O cartaz do Seven Churches foi sofrendo algumas alterações até à sua versão final (deixando até aquele cartaz genial cheio de bicheza meio obsoleto pelo caminho, mas é tão bom que tinha que ser postado de qualquer maneira), mas acabou por apresentar uma respeitável molhada de talento que representa o que de melhor se faz de javardice subterrânea no Reino Unido – Dopefight (que tocaram primeiro porque ainda iam dar outro concerto à noite!), Rise Of The Simians, Bast, Undersmile, Bong, Winterfylleth e Black Sun. Dada a natureza minúscula do sítio, os músicos (e não só os que iam tocar – o Adam Richardson, dos Ramesses, andava lá pelo meio, por exemplo) deambulavam pelo meio dos meros mortais, todos unidos pelo desiderato de consumir uns pints quando não havia barulho a vir do palco. Das memórias (possivelmente parcialmente deturpadas) que tenho de um dia longo, extenuante e estupidamente divertido, realço:

a revelação que foram os Undersmile. Banda que tinha conhecido nessa manhã através do único EP que tinham na altura e que me tem impressionado forte e feio desde então. Há de tudo nos Undersmile: temas que nunca mais acabam, senhoras de vestido que meio gemem, meio cantam, uma secção rítmica capaz de causar problemas intestinais, e o fantasma do grunge a ser analmente molestado pelos Electric Wizard e pelos Swans ao mesmo tempo. Acabaram de lançar o seu primeiro álbum, ‘Narwhal’, que vivamente recomendo, e aqui fica uma prova da devastação que trouxeram ao Seven Churches:

o fundo em zebra do palco do Fighting Cocks. Não é giro?

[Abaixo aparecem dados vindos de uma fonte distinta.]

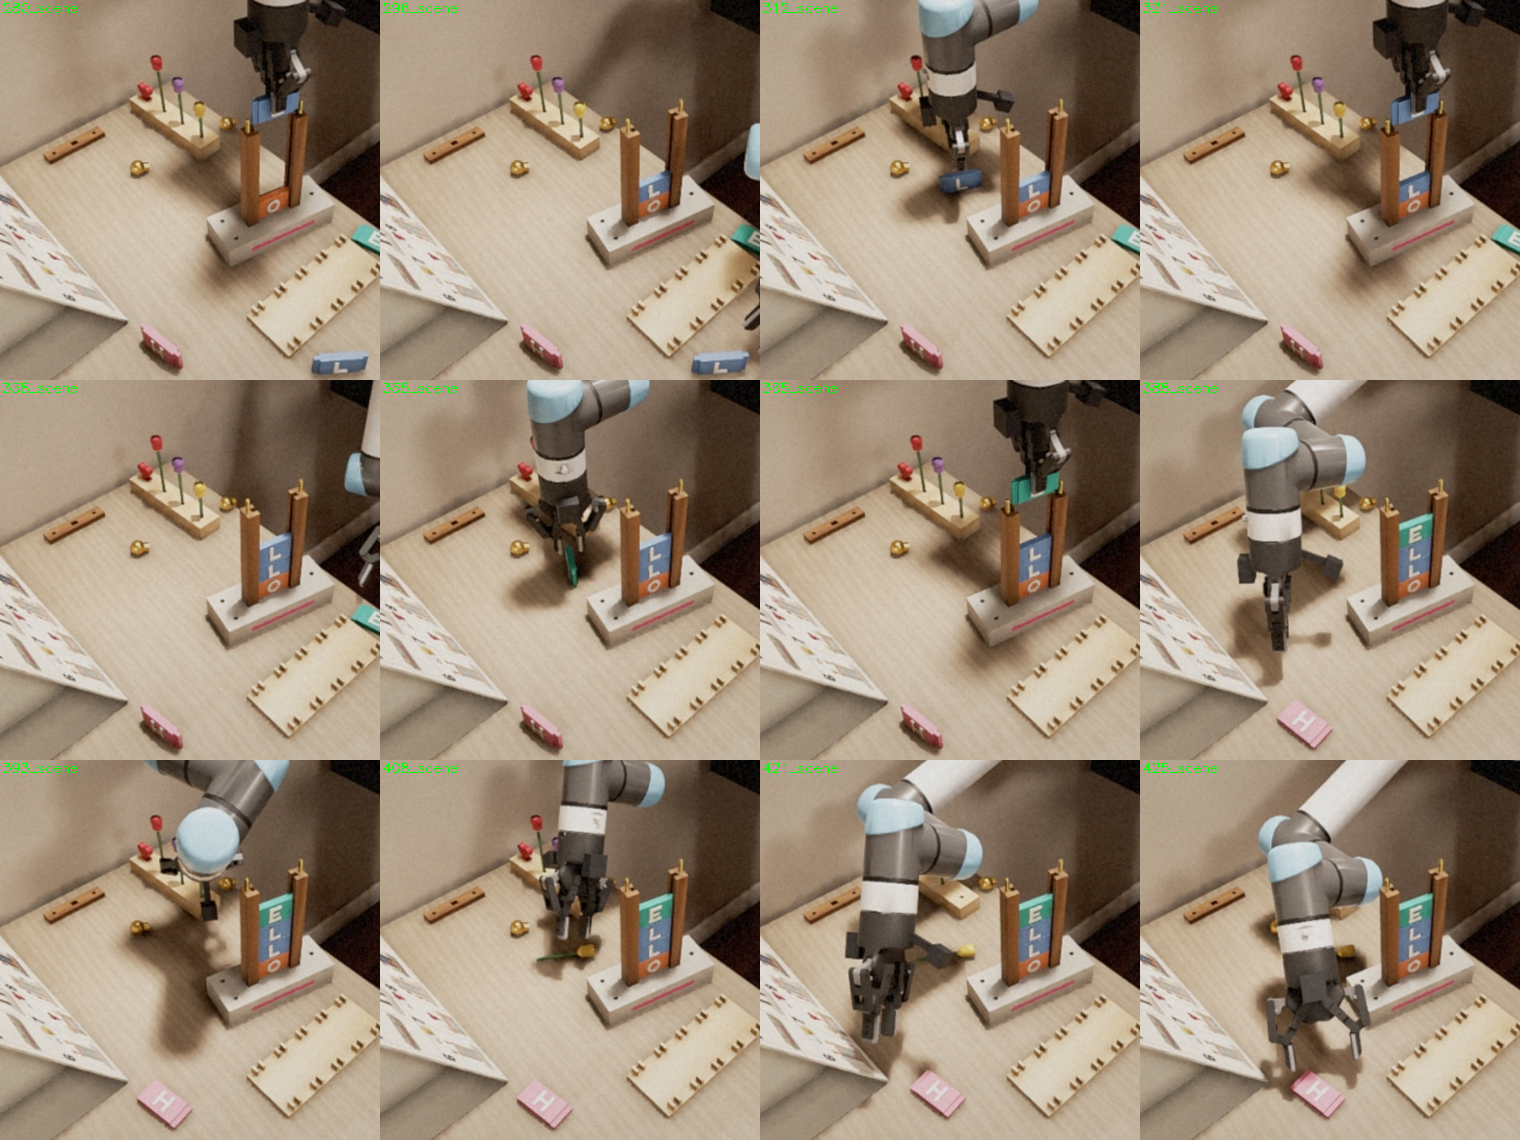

o guest star. Encontrava-me presunçosamente, armado em estrela, numa rodinha de conversa com o David Terry, dos Bong, que discutia alegremente a prática agrícola em Newcastle e com o Chris Naughton, dos Winterfylleth, que acumulava na altura funções de escriba na Terrorizer, quando o Russell MacEwan, o grande Drum Major, baterista e líder dos Black Sun, se aproximou de mim conspiratoriamente. “José, do you like AC/DC?“, perguntou. Até aqui, tudo bem. Fiquei apreensivo com o rumo que isto poderia tomar, mas após resposta afirmativa, nova questão: “Do you know the lyrics to Dirty Deeds Done Dirt Cheap?”, indagou, com o seu irresistível sotaque escocês. Sei, por acaso até sei, sem ser grande armazenador do liricismo rude dos AC/DC, essa até está cá dentro. O problema foi a terceira pergunta. “We’re playing it tonight, do you want to sing it with us?” Ora, há uma razão para eu ter esta relação de intimidade quasi-pornográfica com a música e não fazer mais nada por ela do que escrever e tirar umas fotos. Quem me ouviu alguma vez cantar e já concluiu a subsequente terapia, sabe do que falo, quem não ouviu, que se conte por feliz. Declinei amavelmente o convite, obviamente. Infelizmente, esta conversa foi tida logo a seguir aos Dopefight, a seis bandas e várias horas de distância de os Black Sun entrarem em palco. Recordo que fazia calor e que as bebidas estavam fresquinhas. Quando dou por mim, estou não só agarrado ao microfone a cantar, efectivamente, o tema em questão, como, igualmente, a berrar todos os temas dos Black Sun como se o mundo fosse acabar amanhã. O meu caro Antony Roberts fez questão de imortalizar as lamentáveis cenas.

O mundo não acabou, mas foi por pouco. Desde então, não houve mais nenhum Seven Churches, nem nenhuma banda mais me pediu para cantar com eles. Não há coincidências. Ainda assim, consta que uma segunda edição está a ser vagamente planeada, e agora já ninguém tem desculpa para faltar. Os vôos são baratos, a coisa faz-se num dia, e se forem todos para cima do palco aos gritos, eu até sou gajo para ir outra vez. Com companhia tem mais piada. É que até o Tom acaba a tal canção a dizer come with me, together we can take the long way home.